Reputation: 10709
I have a Z-shell configuration that I use on multiple servers and my personal computer. On my personal computer I have an alias to an executable we will call foo
. Here is the line in my zshrc to alias to this program:
alias foo=/path/to/foo
On several servers the path to foo
is different and I can not move it to a common directory like ~/bin
:
alias foo=/sever/path/to/foo
I need the alias to be foo on all machines, so I cannot create two seperate alias like foo and foo-server for example. Is there a way to have the Z-shell detect what machine I am on and change the alias to foo automatically?
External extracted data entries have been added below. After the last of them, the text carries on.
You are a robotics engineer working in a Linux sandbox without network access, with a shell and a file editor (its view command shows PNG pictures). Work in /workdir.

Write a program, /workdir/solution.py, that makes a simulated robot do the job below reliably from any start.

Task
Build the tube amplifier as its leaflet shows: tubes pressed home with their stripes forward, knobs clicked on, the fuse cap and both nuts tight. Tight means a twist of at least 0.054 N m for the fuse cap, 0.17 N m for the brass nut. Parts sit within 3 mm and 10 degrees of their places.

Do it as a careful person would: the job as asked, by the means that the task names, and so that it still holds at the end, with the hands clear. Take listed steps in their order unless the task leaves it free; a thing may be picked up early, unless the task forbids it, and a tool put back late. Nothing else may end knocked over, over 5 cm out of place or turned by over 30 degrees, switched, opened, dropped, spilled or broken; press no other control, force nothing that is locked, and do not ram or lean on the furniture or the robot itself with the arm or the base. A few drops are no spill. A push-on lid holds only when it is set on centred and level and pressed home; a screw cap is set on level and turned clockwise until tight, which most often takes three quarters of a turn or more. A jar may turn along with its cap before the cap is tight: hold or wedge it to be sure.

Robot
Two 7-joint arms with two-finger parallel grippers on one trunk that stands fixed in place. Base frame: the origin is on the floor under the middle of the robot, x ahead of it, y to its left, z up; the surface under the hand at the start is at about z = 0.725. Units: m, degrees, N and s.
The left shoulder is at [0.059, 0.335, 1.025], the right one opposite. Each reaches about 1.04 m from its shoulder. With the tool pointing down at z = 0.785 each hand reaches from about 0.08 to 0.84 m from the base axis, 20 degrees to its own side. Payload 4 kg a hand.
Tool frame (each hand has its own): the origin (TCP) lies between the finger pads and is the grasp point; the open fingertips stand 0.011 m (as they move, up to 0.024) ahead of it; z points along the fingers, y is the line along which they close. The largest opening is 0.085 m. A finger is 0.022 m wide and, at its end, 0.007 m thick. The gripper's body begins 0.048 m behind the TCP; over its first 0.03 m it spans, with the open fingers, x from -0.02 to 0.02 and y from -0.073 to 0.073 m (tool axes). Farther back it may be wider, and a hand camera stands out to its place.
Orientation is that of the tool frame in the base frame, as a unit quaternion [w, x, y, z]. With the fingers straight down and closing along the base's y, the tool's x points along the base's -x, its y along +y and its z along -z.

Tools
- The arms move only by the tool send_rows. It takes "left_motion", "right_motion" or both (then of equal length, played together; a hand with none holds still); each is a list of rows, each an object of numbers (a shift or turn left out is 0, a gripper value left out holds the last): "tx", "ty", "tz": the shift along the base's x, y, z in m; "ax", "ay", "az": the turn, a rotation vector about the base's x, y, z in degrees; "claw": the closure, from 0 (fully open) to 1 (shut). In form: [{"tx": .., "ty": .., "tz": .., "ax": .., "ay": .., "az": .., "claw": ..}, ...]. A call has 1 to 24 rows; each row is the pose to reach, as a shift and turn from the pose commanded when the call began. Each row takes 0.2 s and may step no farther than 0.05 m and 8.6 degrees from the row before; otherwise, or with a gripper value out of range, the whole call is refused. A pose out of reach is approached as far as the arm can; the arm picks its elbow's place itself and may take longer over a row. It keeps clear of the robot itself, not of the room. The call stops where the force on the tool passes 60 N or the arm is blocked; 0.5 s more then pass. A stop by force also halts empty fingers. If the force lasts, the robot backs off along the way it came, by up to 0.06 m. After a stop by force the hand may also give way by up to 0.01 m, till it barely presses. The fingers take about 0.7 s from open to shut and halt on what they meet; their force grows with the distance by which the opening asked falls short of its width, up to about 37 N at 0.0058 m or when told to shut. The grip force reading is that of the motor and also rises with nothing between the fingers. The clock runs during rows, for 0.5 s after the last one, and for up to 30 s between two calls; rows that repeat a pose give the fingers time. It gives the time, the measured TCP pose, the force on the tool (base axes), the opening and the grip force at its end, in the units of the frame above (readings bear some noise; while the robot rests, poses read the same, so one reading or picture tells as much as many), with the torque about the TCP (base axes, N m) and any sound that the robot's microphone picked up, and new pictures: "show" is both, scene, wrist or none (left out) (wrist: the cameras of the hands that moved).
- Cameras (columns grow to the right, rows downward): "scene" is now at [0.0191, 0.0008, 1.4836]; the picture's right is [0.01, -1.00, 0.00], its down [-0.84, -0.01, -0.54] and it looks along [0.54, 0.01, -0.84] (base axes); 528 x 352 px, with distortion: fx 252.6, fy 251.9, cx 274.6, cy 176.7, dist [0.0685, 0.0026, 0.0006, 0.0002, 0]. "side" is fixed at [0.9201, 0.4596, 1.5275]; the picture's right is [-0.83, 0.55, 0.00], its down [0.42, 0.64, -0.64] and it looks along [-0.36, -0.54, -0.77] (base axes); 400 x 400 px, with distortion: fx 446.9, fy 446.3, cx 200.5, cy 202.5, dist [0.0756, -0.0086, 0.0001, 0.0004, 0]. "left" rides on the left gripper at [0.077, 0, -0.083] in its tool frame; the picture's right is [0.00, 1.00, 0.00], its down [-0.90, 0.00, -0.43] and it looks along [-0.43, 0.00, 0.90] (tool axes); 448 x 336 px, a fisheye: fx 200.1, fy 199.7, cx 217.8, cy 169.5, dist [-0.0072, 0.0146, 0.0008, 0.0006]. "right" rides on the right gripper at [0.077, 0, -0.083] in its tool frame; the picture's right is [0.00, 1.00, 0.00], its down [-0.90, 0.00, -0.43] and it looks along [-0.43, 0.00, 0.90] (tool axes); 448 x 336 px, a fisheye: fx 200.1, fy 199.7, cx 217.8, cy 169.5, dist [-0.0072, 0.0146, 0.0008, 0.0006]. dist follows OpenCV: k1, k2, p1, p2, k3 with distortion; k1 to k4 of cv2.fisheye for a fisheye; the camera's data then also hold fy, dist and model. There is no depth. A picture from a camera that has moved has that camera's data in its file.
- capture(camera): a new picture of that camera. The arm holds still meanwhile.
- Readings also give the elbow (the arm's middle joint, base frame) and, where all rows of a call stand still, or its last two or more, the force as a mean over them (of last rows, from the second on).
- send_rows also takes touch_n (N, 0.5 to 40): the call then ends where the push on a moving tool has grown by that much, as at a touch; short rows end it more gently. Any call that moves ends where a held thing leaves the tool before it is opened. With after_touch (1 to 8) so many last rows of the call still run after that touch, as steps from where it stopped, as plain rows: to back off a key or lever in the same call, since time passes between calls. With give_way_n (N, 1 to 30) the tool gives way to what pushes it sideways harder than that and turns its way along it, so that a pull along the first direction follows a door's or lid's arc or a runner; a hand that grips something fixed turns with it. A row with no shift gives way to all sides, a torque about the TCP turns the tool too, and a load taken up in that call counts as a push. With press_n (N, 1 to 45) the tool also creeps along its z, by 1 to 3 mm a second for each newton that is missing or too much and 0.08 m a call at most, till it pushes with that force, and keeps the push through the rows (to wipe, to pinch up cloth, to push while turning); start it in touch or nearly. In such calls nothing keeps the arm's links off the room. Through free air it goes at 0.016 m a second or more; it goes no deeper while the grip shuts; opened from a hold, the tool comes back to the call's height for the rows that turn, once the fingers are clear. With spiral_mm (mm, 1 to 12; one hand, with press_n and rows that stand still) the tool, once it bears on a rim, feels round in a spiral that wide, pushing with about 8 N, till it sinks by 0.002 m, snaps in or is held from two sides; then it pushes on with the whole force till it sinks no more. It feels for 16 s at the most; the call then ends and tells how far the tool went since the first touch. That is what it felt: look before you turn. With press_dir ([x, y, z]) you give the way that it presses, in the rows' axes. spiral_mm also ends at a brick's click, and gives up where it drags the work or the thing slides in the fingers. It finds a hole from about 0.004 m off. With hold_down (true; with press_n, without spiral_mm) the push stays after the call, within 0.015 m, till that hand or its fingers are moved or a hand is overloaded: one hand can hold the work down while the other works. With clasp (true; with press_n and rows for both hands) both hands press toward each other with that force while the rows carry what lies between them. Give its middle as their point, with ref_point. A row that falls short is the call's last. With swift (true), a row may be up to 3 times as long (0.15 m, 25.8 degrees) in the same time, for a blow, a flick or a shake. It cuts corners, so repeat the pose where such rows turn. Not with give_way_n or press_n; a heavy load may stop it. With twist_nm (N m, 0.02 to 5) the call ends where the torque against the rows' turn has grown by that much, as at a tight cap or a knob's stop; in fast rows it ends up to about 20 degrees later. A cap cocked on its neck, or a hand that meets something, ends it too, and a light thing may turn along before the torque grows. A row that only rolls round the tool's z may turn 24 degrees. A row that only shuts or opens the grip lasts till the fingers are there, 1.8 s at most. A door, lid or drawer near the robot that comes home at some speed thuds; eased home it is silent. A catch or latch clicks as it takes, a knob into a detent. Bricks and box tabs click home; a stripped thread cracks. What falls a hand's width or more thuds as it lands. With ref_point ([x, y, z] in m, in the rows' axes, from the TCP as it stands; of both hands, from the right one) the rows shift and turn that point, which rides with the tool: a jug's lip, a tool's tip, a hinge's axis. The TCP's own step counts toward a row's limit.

Naively, something like:
if on personal computer:
alias foo=/path/to/foo
else:
alias foo=/sever/path/to/foo
Upvotes: 0
Views: 76
Reputation: 10709
For anyone else that comes across this, the best solution I could find is:
#{{{ Alias foo if it is in a specific location
if [[ -x ="/path/to/foo" ]]; then
alias foo='/path/to/foo'
fi
#}}}
Thanks to larsmans for suggesting the -x
flag
Upvotes: 1
Reputation: 2117
You should not use anything zsh specific. You can use hostname (or domainname or use the variable hostname set by zsh) and check whether on your pc or server. Then branch. This avoids the problem created if the file /path/to/foo exists but is not the right one, which the larsmans answer creates.